Poor Rupert. In 2005, News Corp. bought out MySpace for $580 million. And since then, users grew tired of flashing animating GIFs and auto-playing songs and vacated in droves to the (arguably) greener pastures of Facebook and Twitter. As iPhone and Android apps brought the latter two more widespread use, MySpace languished. Soon, it was left to be the rundown corner of the web -- a virtual city in disarray. It became the butt of jokes, replacing Friendster as the social media whipping boy for the latter half of the '00s.

But yesterday, it was announced that Specific Media bought the ailing site. For how much? $35 million.

Yes, the loss was massive, but according to Anders Bylund at Ars Technica, the operating loss amounted to much more than $500 million.

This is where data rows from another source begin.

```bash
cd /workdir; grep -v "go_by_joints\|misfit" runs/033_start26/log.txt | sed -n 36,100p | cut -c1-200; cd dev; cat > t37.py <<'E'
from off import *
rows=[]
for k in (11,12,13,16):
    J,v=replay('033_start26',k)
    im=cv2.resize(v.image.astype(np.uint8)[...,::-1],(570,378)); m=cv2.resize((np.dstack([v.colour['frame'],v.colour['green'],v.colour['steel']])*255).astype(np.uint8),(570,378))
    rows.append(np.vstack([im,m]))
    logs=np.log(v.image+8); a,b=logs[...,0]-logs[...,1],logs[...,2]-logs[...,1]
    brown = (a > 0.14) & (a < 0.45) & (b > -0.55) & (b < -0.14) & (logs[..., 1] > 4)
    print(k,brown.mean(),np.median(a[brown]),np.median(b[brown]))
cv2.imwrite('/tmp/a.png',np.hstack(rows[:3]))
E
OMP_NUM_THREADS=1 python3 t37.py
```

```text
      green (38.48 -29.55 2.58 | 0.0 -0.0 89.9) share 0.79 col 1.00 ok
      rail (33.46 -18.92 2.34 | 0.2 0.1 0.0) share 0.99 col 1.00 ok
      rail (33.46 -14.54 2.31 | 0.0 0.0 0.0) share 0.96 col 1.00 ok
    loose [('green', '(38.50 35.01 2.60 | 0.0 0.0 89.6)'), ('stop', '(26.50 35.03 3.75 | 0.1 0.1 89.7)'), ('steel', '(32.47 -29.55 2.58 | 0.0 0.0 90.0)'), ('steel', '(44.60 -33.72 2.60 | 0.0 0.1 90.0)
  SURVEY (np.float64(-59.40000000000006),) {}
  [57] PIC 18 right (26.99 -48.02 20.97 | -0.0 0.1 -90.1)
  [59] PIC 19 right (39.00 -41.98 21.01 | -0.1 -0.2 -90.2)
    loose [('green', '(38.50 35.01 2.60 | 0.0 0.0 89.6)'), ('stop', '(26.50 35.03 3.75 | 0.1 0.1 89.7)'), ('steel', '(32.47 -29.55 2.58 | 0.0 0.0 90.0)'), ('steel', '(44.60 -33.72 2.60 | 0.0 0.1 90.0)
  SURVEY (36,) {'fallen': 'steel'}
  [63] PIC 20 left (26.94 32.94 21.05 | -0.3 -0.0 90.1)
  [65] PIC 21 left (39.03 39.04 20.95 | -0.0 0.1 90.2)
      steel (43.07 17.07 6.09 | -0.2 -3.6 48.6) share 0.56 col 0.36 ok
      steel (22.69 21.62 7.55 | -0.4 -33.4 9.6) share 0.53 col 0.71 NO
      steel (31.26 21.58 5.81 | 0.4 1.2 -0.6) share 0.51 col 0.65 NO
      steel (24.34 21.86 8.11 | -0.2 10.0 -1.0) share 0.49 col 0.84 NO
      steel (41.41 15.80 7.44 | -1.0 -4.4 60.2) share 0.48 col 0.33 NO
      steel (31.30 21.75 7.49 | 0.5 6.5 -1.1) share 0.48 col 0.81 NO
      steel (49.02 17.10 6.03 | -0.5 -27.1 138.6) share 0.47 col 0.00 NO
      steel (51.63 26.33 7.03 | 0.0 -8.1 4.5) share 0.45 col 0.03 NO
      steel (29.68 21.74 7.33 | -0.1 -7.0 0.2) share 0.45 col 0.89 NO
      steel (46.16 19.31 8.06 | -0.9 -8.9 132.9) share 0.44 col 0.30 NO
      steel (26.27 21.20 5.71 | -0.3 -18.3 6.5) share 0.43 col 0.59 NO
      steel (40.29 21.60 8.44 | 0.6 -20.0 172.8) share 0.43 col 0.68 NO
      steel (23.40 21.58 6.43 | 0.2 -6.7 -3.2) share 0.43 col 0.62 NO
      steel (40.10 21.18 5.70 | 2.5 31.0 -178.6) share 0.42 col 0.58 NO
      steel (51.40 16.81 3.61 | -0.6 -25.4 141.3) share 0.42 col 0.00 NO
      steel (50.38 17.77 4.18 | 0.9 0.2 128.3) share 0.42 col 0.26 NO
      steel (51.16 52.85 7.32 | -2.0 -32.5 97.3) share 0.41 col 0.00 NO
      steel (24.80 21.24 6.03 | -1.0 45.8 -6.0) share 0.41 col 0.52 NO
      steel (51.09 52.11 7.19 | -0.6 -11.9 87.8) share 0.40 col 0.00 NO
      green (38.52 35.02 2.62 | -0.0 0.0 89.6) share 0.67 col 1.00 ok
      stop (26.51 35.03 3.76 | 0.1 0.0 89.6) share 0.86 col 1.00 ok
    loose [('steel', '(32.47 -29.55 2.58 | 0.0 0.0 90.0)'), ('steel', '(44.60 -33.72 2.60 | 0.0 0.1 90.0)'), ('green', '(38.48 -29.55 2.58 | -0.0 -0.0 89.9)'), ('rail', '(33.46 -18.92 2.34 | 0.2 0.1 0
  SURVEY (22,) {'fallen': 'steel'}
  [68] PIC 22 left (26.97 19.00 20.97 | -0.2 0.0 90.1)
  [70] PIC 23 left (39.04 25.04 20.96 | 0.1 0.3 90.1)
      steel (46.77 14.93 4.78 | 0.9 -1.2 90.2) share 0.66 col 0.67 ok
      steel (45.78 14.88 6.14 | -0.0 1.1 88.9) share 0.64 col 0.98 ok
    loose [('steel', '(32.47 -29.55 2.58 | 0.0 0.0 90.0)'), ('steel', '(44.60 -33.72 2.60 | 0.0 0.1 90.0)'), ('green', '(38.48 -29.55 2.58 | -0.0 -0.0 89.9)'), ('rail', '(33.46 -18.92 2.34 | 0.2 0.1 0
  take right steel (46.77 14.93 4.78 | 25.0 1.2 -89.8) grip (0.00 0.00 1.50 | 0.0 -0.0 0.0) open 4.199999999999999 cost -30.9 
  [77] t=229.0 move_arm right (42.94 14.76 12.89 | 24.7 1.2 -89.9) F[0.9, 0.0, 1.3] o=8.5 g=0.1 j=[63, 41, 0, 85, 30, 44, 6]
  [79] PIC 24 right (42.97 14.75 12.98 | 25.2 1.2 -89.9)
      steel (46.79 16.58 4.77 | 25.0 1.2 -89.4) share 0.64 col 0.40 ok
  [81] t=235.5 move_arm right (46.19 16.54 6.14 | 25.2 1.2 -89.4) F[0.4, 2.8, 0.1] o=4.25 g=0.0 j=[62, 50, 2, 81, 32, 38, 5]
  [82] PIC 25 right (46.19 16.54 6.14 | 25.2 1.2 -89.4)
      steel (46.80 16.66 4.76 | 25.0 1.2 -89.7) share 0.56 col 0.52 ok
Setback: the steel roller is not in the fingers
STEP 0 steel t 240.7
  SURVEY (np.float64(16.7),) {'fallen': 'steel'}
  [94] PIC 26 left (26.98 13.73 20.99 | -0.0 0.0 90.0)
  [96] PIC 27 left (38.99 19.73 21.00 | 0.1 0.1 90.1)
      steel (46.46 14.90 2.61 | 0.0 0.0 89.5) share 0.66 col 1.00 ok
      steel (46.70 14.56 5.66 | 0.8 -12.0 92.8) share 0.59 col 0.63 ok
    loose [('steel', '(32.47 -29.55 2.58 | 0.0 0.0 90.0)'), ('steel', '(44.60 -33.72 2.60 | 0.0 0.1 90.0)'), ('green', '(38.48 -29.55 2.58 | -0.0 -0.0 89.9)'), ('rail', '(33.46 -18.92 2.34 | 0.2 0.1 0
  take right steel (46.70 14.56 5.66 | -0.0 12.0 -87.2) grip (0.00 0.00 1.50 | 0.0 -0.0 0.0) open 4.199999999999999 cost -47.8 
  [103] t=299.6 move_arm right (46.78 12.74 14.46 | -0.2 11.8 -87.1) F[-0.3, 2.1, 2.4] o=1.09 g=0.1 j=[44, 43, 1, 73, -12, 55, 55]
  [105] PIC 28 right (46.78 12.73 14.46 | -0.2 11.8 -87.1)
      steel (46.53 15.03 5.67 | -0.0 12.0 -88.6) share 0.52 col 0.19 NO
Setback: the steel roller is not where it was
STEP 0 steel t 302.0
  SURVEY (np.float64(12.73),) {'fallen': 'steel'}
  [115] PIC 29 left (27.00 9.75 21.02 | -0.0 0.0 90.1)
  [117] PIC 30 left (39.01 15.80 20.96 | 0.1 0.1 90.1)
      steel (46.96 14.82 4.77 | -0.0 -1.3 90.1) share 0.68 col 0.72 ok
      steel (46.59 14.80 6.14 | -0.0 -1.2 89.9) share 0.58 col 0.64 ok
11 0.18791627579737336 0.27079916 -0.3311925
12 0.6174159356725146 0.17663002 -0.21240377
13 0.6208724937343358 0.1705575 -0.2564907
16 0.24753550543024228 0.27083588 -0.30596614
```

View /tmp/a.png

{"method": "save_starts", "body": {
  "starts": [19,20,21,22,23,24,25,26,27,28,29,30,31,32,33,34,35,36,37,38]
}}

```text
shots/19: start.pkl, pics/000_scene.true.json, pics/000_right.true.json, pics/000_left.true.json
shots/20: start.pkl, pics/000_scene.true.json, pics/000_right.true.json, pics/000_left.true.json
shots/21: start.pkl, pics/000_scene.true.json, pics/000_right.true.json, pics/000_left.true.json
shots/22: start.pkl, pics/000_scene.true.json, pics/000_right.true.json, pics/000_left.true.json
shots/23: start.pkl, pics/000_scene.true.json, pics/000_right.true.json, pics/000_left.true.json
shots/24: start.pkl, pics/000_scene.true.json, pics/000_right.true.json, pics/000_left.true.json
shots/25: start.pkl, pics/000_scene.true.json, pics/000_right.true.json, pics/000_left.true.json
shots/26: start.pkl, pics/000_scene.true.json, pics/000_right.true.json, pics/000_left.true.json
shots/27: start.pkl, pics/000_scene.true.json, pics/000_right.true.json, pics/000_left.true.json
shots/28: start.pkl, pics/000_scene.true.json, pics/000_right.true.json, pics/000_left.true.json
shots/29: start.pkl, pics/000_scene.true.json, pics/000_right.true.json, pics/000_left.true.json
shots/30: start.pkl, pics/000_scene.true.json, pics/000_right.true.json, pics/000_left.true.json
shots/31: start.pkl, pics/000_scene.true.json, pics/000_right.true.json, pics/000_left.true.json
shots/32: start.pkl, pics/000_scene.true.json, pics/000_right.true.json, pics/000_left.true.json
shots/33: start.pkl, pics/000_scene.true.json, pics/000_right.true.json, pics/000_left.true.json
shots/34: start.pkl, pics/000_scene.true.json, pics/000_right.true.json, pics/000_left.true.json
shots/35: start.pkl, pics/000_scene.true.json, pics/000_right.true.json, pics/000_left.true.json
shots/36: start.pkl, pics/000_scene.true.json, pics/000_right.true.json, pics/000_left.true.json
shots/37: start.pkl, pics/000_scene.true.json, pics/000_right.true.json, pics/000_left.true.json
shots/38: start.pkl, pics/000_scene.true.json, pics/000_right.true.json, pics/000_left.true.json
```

"So all things considered, MySpace has cost Murdoch's empire something like $1.3 billion," Bylund writes. "Even if my assumptions are way off, the final cost can't be less than $1 billion. That fiasco isn't putting Murdoch out of business: News Corp turned a $2.9 billion dollar profit in the last four quarters and generated $2.2 billion in free cash flow, for example. But it still stings as Murdoch's dreams of an end-to-end interactive media empire falls apart. And his shareholders have been trailing the broader market as well as rivals Viacom and Disney over those five painful years."

Strange, considering Murdoch's history with erecting paywalls and removing articles from Google News, it seems like he has his finger on the pulse of what online users want.